On Tuesday, a British auditing company ranked a gas field in Turkmenistan as the second largest in the world. Now, Turkmenistan, once a Russian colony, plans to ship 60 billion cubic meters of gas a year to China - nearly the same volume that Russia has been talking about since the 1990s.
“The potential for a really substantial gas partnership existed when they started to negotiate the building of two natural gas pipelines from Russia to China 16 years ago," Linda Jakobson said from Sydney, Australia, where she directs the East Asia Department of the Lowy Institute. "In the meantime, in the gas sector, as also in oil, China has made tremendous efforts to diversify," she said.
Russia, the largest oil producer in the world, long assumed that it had China over a barrel - a captive market. But while the Russians negotiated endlessly about price formulas, China diversified.
“Russia has not become a major energy provider to China," said Anatol Lieven. "It is a significant provider. But Russia still provides the same amount of energy as Iran and only the same amount as Angola.”
If sea lanes to China become vulnerable, Russia will regain its competitive edge. But, for now, Jakobson says:
“Russia is only the fifth largest supplier of crude oil to China today. Because China has very successfully diversified its supplies of crude oil.”
Lieven says that China has grown so powerful so fast that Russia would not dare to join an alliance with NATO or the United States. Instead, he predicts, that Russia will preserve its autonomy from China by avoiding needless conflicts with Washington.
He predicts that in the next Putin decade, the Kremlin will avoid:
“A diminuition of gratuitious Russian troublemaking, probably in the Baltics, in relations with Venezuela, that kind of thing."
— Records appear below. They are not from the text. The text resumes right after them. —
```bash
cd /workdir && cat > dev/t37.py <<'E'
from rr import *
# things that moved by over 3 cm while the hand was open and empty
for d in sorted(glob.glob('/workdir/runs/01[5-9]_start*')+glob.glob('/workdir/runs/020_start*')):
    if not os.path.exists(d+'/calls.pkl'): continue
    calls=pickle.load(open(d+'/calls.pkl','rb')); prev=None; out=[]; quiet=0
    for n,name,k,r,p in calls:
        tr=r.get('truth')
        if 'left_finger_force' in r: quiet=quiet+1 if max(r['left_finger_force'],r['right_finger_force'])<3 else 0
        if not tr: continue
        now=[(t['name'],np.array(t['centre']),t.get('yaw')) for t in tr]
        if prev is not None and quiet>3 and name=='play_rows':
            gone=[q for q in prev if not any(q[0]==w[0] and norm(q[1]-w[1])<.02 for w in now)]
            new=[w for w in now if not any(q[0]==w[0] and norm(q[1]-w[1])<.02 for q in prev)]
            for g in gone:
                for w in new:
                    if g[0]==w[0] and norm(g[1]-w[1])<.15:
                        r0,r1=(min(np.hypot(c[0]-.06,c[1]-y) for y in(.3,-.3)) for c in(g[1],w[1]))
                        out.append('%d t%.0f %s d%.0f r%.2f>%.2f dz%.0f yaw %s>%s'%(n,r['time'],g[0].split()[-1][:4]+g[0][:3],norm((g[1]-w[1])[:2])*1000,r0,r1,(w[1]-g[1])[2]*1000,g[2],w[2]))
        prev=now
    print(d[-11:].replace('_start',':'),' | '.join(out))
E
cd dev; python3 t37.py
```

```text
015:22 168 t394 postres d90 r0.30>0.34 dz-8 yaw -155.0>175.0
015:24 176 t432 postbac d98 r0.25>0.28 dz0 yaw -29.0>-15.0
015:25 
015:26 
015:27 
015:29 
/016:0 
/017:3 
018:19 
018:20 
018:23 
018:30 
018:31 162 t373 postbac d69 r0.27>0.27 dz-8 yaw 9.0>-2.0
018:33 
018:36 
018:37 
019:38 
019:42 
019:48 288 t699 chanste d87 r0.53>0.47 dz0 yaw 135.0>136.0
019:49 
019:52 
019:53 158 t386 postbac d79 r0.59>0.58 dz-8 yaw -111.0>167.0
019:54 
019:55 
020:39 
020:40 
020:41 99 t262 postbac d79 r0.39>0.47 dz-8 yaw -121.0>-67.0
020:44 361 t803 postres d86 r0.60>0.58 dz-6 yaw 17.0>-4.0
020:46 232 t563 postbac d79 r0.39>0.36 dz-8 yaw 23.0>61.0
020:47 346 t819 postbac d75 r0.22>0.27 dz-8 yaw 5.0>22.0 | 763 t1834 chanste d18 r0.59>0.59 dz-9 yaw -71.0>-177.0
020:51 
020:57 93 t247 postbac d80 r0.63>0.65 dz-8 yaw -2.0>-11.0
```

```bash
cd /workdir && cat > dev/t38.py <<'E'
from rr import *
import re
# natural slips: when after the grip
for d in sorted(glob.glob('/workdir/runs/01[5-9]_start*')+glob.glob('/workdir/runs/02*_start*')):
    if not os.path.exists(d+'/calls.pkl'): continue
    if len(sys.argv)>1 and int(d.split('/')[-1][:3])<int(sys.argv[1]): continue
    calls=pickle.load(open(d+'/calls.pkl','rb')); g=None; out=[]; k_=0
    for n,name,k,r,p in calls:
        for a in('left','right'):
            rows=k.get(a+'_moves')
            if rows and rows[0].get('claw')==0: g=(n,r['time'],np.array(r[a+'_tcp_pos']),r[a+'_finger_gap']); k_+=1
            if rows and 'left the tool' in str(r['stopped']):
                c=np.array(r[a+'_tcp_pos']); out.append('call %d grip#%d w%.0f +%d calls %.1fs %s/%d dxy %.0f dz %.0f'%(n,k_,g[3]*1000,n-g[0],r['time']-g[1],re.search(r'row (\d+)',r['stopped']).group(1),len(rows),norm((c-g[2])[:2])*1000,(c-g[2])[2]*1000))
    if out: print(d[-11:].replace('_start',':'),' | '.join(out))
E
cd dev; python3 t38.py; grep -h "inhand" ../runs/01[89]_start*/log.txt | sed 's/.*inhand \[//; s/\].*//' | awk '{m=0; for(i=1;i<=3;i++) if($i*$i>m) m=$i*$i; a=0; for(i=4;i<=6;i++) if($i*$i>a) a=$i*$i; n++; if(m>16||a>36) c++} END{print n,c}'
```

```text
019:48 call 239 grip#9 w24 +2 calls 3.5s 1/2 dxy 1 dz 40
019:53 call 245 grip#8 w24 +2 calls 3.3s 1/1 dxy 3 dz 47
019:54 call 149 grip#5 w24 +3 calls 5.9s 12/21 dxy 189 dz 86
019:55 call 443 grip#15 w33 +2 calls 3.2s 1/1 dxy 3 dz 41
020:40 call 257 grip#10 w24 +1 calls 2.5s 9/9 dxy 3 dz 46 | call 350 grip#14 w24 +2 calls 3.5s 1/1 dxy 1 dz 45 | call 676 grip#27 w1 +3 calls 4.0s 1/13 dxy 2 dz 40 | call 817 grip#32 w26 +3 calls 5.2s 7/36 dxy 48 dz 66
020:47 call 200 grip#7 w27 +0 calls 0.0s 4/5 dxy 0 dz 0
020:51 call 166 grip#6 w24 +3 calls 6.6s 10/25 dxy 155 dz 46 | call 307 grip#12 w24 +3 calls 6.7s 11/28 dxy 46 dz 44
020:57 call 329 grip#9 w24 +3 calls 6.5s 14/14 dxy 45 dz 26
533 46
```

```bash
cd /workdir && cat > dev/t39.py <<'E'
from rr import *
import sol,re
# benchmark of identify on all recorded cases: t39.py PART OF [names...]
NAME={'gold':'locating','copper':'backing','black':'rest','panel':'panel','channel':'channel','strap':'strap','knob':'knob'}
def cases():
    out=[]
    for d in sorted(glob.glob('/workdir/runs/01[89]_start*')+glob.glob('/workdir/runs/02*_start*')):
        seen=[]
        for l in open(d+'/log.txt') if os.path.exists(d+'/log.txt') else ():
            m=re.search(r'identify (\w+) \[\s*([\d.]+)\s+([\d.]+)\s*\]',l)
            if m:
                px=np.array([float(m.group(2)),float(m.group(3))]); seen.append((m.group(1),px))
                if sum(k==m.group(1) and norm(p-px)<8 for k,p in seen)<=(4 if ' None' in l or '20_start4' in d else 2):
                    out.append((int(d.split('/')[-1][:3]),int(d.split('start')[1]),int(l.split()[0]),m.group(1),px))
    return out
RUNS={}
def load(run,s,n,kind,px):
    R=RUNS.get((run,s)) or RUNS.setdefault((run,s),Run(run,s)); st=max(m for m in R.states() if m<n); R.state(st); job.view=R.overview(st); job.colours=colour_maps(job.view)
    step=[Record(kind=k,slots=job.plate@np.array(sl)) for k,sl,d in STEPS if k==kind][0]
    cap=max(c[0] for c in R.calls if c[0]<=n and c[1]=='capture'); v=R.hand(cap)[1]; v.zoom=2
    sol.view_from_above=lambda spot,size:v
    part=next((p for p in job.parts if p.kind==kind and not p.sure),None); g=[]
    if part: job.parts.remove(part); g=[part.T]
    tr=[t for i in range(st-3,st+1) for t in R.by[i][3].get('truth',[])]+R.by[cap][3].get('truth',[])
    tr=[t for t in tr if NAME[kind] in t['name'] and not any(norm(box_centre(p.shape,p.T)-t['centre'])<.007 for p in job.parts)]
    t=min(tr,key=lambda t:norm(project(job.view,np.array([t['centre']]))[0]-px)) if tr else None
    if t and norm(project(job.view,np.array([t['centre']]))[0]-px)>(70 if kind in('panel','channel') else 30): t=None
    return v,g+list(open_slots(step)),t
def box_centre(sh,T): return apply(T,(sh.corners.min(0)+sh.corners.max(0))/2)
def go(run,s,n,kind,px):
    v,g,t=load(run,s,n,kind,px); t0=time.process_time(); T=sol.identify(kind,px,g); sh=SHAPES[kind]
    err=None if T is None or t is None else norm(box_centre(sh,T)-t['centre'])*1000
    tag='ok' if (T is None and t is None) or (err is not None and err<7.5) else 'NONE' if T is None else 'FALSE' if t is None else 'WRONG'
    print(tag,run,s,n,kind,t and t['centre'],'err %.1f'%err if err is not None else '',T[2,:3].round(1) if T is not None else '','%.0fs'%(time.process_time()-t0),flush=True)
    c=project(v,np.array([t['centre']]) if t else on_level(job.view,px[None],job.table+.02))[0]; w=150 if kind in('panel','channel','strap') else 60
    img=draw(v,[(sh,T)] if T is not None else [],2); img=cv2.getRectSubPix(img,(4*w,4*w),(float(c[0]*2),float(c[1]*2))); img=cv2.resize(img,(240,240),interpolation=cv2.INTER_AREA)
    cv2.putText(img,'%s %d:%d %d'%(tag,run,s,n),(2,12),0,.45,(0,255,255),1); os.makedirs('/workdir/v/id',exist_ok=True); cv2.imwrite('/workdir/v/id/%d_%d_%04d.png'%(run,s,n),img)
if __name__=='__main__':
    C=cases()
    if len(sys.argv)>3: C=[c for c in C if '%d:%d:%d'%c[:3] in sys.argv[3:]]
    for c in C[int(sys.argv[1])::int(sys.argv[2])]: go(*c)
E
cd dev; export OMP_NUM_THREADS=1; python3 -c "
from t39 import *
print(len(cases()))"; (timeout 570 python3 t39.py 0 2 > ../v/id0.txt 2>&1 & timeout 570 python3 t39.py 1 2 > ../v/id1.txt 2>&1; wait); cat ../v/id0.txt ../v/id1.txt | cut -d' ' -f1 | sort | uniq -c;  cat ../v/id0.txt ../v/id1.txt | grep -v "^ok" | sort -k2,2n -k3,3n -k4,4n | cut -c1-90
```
Jakobson, who recently completed a 20-year stay in Beijing, said she was struck by how many Chinese have become condescending toward Russia. She recalled an interview she conducted earlier this year with a Chinese political scientist. He grudgingly admitted that China may not like the United States and Japan, but there are things that China can learn from both societies. But he was disdainful of Russia.
“'But Russia? What do we have to learn from Russia? This nonchalance, nearly overbearing view, that is on the rise in China towards Russia is very telling of the change in perceptions on the Chinese side of Russia," she said.
As Prime Minister Putin maps out his decade ahead, he clearly identifies China’s rapid rise as a big challenge for Russia.